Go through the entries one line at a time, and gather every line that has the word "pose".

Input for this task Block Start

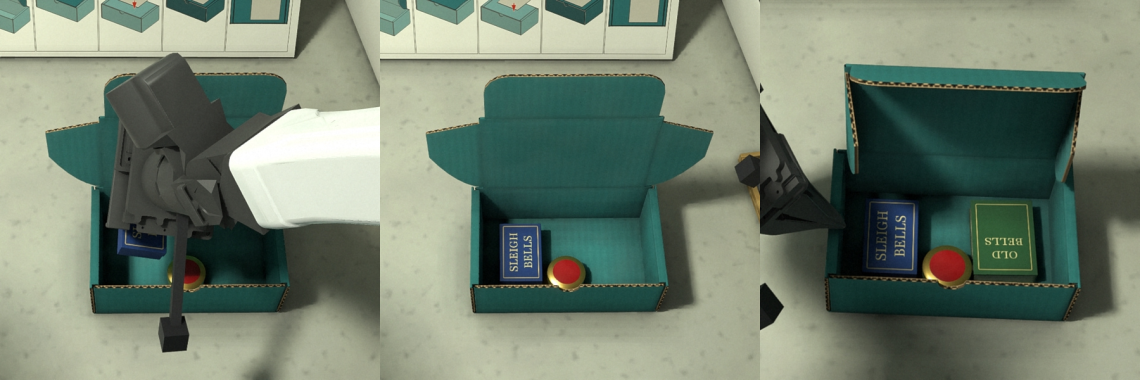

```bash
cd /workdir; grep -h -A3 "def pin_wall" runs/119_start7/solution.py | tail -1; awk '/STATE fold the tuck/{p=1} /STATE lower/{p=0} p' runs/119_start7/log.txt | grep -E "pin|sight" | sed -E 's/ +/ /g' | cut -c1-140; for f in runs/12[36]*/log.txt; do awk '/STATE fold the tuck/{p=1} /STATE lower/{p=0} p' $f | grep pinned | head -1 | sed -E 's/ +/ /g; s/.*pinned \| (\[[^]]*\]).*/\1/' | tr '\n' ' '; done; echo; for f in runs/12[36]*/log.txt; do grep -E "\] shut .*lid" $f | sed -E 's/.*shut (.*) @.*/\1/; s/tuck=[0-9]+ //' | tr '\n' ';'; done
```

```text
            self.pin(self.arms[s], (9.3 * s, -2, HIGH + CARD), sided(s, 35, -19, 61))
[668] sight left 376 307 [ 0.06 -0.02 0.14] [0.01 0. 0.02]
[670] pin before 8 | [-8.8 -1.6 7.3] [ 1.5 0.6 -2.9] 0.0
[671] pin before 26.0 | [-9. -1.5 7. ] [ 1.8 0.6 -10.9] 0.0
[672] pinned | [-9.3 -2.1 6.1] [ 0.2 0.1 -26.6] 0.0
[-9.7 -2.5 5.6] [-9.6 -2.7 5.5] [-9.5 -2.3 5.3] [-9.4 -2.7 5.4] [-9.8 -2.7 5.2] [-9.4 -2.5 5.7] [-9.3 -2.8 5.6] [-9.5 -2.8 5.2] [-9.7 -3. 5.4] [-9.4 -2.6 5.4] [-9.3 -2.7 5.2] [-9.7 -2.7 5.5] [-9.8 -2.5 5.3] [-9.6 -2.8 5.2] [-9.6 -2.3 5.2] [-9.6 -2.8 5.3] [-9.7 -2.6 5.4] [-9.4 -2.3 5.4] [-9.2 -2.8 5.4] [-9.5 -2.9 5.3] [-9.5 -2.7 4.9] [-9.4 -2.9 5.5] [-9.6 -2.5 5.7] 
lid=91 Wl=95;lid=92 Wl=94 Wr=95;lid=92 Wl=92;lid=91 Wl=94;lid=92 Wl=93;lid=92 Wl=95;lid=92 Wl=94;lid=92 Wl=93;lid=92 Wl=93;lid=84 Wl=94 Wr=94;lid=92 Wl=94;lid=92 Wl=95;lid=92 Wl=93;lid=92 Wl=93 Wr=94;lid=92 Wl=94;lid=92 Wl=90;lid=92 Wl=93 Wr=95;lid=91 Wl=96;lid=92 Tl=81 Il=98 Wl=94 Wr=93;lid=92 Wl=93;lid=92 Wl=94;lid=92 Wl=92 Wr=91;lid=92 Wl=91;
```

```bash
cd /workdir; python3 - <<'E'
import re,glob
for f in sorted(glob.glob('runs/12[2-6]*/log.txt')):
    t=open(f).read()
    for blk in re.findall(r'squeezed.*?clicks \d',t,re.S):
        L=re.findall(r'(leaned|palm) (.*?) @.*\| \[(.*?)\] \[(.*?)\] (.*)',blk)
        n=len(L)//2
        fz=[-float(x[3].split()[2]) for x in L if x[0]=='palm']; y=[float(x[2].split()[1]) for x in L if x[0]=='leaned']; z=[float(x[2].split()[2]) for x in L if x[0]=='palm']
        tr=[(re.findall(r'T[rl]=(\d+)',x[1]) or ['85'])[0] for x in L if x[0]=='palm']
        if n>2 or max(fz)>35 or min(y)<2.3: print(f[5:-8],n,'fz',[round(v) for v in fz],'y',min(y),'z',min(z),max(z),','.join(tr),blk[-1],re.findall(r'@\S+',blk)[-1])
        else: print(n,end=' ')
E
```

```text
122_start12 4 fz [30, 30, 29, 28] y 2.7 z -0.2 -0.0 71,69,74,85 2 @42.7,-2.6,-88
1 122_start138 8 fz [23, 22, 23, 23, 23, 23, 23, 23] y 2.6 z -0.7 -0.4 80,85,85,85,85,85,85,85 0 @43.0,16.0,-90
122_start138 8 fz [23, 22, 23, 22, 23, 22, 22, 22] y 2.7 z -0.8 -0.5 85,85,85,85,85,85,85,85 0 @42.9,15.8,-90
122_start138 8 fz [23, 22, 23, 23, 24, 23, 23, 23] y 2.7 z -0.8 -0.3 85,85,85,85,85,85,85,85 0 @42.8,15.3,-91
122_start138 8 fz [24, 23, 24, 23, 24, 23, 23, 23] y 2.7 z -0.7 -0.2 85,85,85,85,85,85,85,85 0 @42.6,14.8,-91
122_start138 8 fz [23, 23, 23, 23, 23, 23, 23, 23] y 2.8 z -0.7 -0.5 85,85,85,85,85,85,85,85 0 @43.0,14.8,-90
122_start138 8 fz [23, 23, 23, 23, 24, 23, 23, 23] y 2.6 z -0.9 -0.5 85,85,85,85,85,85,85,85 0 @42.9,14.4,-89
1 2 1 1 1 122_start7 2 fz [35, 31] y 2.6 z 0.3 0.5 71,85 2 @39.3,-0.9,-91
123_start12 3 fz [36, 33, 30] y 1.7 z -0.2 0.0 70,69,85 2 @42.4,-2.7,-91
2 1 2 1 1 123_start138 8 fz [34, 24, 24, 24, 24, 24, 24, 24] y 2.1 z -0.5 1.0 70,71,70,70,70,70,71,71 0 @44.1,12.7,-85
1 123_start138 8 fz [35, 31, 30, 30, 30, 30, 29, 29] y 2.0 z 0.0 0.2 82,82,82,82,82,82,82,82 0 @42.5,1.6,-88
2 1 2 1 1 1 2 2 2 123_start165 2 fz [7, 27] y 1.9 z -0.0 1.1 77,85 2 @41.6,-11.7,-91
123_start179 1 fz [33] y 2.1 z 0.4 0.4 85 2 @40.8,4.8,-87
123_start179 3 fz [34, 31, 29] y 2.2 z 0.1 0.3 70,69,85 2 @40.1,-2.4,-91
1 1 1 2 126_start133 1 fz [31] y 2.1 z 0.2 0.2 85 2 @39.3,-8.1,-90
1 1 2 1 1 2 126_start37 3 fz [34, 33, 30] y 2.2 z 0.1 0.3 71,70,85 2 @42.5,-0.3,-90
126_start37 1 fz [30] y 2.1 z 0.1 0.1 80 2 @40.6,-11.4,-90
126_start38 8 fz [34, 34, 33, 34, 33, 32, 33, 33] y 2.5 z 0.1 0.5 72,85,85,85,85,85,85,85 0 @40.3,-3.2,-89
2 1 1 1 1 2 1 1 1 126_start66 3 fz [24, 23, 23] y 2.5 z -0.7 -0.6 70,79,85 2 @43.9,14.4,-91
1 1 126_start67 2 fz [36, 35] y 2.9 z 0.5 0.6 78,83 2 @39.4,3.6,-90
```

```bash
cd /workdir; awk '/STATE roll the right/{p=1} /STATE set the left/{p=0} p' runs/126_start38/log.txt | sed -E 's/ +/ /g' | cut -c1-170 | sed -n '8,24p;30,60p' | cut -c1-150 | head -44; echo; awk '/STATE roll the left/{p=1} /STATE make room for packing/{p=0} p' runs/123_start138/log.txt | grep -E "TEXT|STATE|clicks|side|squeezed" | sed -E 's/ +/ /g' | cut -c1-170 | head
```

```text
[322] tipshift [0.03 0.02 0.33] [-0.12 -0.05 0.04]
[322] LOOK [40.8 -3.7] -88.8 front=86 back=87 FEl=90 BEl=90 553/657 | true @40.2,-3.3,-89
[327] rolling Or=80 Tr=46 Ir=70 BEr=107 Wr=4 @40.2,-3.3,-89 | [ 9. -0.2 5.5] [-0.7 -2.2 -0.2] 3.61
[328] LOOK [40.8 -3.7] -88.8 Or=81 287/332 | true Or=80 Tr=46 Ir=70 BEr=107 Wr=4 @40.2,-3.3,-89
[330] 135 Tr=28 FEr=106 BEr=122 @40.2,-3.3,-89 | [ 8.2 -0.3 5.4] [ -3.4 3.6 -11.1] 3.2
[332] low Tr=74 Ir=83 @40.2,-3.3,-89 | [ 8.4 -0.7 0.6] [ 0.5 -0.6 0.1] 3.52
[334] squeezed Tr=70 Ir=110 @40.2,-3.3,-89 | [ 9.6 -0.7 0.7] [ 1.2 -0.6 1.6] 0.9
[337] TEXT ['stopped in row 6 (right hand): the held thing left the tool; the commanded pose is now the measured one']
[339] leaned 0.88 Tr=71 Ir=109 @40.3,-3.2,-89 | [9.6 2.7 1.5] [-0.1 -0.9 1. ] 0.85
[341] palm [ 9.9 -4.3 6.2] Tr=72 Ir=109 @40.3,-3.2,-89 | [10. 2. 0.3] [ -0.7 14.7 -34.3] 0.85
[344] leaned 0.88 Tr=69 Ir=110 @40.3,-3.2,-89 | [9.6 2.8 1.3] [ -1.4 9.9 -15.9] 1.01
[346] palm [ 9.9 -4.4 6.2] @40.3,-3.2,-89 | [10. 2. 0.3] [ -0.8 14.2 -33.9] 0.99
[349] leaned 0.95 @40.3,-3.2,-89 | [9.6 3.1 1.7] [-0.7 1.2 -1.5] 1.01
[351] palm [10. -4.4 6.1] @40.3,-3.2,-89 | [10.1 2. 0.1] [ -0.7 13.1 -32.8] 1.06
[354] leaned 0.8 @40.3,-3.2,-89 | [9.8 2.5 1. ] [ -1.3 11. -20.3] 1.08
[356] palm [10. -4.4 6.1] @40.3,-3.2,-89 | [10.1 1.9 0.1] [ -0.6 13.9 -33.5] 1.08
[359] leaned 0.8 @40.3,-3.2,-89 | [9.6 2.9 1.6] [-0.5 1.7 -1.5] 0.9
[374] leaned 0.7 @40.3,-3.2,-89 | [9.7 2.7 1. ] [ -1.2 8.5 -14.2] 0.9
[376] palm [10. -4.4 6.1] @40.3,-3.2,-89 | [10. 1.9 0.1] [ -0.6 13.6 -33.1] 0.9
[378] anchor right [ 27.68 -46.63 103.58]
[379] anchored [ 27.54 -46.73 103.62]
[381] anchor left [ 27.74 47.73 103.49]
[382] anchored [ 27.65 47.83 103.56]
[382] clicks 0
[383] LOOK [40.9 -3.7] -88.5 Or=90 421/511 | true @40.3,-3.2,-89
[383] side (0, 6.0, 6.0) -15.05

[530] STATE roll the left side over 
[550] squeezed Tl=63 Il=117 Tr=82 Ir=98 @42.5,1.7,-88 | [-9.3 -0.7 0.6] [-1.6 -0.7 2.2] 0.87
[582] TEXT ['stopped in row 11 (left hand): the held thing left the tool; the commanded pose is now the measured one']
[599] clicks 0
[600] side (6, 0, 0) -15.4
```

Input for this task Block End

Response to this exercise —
[337] TEXT ['stopped in row 6 (right hand): the held thing left the tool; the commanded pose is now the measured one']
[582] TEXT ['stopped in row 11 (left hand): the held thing left the tool; the commanded pose is now the measured one']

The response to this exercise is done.